Reference no: EM132274724
Essay Prompts
Ancient
1. What is the divided line analogy and what is the allegory of the cave? How do they relate and/or differ from each other?
2. Aristotle gives an account of what (primary and secondary) substance is by distinguishing between that which is "said of" (or "predicated of" as it is translated in the Reality text) a subject and that which is "present in" a subject. Explain what a substance is for Aristotle using and explaining this said of/present in distinction. Pay special attention to the implication that certain predicates' existence is dependent upon substance.
3. Compare and contrast Plato and Aristotle's views on substance.
Ancient & Medieval
4. What is Plato's account of the forms and what biblical content does Augustine add to Plato's theory in the reading that we did?
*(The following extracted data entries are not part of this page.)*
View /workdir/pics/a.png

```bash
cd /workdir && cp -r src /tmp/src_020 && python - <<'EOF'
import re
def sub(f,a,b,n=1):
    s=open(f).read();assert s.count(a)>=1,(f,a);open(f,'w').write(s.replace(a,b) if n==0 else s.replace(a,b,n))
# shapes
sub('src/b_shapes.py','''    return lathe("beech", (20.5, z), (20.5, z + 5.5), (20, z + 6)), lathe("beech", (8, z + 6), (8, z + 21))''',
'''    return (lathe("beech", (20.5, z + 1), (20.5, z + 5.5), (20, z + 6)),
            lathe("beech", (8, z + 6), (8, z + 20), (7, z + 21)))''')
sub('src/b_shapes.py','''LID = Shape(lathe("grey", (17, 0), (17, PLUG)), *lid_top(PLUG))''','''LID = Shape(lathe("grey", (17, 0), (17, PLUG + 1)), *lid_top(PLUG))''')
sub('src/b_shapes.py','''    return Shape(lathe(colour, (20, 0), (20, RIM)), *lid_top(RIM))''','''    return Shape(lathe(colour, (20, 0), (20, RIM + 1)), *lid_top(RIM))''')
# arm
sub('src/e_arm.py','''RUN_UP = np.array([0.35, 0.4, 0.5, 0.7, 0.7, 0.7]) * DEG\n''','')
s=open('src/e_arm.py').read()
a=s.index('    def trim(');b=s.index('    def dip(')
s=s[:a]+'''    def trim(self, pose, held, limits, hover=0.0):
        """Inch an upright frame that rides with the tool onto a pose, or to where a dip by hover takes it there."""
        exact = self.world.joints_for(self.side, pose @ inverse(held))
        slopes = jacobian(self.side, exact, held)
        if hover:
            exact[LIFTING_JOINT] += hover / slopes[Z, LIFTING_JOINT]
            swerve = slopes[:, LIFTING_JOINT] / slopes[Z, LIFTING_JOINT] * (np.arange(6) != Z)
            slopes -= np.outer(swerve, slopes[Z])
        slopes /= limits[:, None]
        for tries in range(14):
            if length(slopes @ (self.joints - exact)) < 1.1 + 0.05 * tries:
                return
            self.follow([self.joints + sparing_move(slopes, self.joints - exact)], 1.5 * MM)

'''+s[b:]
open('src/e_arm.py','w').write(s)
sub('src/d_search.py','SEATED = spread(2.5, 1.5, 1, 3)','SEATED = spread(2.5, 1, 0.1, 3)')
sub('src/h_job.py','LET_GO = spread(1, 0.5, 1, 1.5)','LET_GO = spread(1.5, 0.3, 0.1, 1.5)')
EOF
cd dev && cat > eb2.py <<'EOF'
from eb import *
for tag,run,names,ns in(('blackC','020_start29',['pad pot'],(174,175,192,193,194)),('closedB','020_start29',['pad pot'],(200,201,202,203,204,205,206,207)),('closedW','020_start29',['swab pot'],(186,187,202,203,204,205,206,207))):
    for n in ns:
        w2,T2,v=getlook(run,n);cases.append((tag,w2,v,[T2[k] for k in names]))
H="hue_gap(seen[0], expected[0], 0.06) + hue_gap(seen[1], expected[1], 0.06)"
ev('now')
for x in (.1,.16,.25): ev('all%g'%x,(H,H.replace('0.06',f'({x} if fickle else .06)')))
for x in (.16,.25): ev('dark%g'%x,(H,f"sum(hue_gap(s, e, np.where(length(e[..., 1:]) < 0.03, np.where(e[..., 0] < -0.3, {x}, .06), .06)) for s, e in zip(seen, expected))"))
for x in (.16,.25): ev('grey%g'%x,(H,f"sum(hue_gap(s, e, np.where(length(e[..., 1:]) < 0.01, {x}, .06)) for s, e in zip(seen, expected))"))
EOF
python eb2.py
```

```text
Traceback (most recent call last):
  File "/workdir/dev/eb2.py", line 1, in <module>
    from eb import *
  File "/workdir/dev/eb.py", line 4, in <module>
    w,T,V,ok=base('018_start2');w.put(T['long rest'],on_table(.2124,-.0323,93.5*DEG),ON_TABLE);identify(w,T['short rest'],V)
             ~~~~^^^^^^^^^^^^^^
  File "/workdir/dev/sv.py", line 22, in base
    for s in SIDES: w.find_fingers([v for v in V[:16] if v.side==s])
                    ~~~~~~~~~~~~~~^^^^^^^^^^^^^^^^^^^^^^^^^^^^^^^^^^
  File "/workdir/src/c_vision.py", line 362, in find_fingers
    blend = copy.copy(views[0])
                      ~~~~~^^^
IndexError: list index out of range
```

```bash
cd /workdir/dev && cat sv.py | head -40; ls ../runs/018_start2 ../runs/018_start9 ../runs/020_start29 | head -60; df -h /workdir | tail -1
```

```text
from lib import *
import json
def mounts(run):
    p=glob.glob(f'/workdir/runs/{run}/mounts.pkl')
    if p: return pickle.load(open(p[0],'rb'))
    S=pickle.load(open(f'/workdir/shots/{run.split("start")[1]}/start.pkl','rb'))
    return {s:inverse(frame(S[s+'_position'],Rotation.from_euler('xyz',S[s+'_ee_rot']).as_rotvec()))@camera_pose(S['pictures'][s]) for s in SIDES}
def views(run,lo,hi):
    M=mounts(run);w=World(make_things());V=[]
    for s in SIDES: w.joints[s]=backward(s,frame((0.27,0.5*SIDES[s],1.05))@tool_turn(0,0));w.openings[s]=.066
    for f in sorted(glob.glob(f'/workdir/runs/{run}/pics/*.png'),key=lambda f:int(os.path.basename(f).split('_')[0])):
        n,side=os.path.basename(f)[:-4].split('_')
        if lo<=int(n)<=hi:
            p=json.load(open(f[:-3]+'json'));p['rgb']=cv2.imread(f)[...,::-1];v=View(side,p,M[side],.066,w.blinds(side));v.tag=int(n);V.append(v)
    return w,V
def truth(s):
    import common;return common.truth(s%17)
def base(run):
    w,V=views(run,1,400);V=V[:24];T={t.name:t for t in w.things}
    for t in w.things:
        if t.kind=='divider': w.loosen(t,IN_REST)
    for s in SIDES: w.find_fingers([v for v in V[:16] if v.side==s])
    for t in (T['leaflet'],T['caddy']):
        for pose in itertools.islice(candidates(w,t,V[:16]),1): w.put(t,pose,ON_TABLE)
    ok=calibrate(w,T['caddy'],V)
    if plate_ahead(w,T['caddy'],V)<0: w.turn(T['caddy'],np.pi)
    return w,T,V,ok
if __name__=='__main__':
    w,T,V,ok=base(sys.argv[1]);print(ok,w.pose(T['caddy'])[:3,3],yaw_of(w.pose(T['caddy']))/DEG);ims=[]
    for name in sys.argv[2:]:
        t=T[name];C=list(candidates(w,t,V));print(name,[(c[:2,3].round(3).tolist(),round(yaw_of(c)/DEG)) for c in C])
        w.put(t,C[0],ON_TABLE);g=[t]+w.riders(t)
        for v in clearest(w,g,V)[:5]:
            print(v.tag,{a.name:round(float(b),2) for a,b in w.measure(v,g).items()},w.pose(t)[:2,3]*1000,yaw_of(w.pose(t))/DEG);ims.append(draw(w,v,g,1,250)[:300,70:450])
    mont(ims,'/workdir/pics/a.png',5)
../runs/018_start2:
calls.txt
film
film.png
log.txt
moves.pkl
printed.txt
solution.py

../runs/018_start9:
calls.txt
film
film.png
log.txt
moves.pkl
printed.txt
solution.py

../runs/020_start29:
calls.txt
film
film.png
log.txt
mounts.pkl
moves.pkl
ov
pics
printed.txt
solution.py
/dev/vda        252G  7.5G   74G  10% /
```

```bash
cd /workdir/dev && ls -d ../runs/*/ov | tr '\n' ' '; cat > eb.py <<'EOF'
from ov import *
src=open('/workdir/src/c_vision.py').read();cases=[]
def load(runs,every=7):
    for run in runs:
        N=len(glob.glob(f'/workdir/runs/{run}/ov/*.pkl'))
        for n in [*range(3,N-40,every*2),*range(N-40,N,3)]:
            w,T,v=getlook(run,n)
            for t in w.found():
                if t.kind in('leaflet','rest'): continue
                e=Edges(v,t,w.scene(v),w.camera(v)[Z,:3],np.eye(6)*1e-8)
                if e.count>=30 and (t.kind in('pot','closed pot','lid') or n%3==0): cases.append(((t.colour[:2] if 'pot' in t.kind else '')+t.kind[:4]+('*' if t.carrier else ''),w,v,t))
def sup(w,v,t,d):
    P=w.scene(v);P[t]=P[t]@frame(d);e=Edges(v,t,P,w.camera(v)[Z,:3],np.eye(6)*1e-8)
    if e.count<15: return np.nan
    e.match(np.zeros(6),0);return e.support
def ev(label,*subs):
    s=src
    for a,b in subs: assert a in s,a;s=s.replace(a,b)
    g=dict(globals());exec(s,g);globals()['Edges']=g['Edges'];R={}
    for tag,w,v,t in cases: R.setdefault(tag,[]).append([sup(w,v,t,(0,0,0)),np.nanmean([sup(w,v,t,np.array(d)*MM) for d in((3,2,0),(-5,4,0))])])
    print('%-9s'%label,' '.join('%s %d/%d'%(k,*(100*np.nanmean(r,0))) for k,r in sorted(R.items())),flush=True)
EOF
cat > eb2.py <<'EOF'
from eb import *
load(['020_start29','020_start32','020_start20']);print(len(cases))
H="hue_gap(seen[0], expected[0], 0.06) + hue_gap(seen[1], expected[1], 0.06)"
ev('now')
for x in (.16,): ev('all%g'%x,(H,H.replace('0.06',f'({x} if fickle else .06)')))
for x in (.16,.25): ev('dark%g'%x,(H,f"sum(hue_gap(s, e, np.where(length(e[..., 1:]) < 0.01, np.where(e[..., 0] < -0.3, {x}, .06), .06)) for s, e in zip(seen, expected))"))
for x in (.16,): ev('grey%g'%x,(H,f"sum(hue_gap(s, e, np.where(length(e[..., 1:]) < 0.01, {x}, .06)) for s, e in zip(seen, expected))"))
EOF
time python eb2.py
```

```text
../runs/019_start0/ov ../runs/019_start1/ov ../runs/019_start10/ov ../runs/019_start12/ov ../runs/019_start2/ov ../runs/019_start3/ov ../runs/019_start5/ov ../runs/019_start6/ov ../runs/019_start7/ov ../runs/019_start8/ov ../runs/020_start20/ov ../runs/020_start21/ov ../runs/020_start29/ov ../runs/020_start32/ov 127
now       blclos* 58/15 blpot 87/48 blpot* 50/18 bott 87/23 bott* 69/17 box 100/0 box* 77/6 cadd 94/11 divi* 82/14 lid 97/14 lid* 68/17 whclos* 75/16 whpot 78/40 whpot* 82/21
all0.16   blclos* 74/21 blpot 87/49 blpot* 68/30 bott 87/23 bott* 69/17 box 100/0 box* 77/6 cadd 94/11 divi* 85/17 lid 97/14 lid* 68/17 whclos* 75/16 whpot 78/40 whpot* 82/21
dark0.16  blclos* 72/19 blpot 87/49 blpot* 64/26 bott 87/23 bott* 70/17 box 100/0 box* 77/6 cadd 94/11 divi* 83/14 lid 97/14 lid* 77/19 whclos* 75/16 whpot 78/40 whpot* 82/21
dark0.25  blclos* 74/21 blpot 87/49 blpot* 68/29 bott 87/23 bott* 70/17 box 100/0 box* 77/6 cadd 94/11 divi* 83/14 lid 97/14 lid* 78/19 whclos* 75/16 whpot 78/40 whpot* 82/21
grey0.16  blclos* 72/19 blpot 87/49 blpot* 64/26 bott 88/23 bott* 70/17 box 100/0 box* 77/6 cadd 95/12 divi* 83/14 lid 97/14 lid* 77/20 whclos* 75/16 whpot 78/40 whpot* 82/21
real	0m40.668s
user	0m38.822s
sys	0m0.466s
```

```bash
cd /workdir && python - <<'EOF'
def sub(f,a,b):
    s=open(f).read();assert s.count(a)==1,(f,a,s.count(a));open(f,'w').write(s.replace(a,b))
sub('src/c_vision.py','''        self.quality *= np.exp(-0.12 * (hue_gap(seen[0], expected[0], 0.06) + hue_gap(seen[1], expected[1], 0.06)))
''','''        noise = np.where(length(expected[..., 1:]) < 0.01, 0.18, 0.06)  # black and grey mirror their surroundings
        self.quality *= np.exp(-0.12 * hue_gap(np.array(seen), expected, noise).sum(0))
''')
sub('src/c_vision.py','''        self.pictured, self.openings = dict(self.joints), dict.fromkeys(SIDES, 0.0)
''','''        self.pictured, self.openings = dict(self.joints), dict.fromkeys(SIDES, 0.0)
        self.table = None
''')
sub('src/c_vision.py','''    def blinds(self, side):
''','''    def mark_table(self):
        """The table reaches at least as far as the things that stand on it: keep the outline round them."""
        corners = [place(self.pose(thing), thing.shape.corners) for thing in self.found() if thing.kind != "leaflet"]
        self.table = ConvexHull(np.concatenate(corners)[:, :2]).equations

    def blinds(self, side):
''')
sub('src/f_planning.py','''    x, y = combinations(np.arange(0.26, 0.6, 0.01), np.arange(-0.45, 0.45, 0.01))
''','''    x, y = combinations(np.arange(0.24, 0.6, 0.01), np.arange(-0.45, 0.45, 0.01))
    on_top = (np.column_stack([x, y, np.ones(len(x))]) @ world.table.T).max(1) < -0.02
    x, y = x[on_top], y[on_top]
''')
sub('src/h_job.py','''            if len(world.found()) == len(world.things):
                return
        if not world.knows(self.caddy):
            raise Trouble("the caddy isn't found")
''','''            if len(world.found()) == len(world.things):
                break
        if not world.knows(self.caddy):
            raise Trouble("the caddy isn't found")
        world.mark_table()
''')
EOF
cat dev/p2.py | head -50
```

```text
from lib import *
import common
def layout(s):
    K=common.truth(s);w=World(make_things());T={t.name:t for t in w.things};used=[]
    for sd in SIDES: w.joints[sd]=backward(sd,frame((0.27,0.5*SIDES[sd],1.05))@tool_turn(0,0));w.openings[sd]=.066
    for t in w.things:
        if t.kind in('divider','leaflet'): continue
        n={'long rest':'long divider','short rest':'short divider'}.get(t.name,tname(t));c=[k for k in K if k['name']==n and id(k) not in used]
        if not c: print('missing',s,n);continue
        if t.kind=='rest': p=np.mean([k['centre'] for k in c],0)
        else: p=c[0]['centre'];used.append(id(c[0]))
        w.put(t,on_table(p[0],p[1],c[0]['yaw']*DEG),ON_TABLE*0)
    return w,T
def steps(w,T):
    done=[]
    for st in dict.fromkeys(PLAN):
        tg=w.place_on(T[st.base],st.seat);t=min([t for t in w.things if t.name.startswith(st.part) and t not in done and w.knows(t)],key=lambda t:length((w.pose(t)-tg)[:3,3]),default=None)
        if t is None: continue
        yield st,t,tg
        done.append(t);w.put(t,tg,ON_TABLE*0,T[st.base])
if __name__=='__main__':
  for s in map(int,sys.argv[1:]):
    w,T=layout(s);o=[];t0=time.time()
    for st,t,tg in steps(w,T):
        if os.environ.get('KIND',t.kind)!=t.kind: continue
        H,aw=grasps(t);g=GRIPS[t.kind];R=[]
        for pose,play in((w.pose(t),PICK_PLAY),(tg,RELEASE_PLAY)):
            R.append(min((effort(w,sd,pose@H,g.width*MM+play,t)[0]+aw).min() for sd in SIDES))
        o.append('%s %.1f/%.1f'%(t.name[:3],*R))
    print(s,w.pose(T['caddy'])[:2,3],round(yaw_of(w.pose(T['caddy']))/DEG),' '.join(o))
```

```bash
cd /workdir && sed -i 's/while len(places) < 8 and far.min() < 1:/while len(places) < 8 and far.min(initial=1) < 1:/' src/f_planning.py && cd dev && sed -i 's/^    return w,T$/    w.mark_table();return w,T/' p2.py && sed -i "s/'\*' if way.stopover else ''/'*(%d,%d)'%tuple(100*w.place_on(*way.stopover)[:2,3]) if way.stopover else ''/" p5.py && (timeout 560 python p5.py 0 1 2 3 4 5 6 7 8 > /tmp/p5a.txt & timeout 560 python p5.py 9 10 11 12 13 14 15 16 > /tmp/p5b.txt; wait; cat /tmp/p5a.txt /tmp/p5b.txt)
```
5. What is Aquinas's criticism of Aristotle with respect to existence? What explains existence, according to Aquinas?
Rationalists
6. Descartes: "I think, therefore I am" is the first piece of genuine knowledge that Descartes hits upon. How does Descartes arrive here? In order to have knowledge beyond this, Descartes thinks that we need God. What is his argument for the existence of God? Is it a good argument? Why or why not?
7. Spinoza: At the beginning of the excerpt from the Short Treatise, Spinoza states that ". . . in order to express our views more clearly, we shall premise the four following propositions." He then lists those four propositions and in the pages that follow gives arguments for each one. Choose one proposition and explain in your own words how Spinoza argues for it.
8. In Monadology 2, Leibniz writes, "...there must be simple substances, since there are composites; for the composite is nothing more than a collection, or aggregate, of simples." What, according to Spinoza, is a substance? Explain why must this substance must be simple (don't
forgot to to explain what it means for something to be simple).
9. In Monadology 17, Leibniz argues that "perception . . . is inexplicable in terms of mechanical reasons . . ." Discuss Leibniz argument here, putting it into your own words.
Empiricists
10. Locke: What does Locke think substance is? How does he come to this conclusion?
11. Berkeley: What is the only kind of substance, according to Berkeley? Why does he think this? What does he think primary qualities such as extension, rest, figure, motion, solidity, and number are?
12. Hume: Give Hume's skeptical argument. Explain how this relates to natural laws like Newton's law of gravity and/or one of his laws of motion (for example: force = mass * acceleration)
Kant
13. What, according to Kant, is substance?
14. What are phenomena and what are noumena? Why might the existence of phenomena force one to posit the existence of noumena?
15. What is Hume's skeptical challenge and how does Kant respond to that challenge?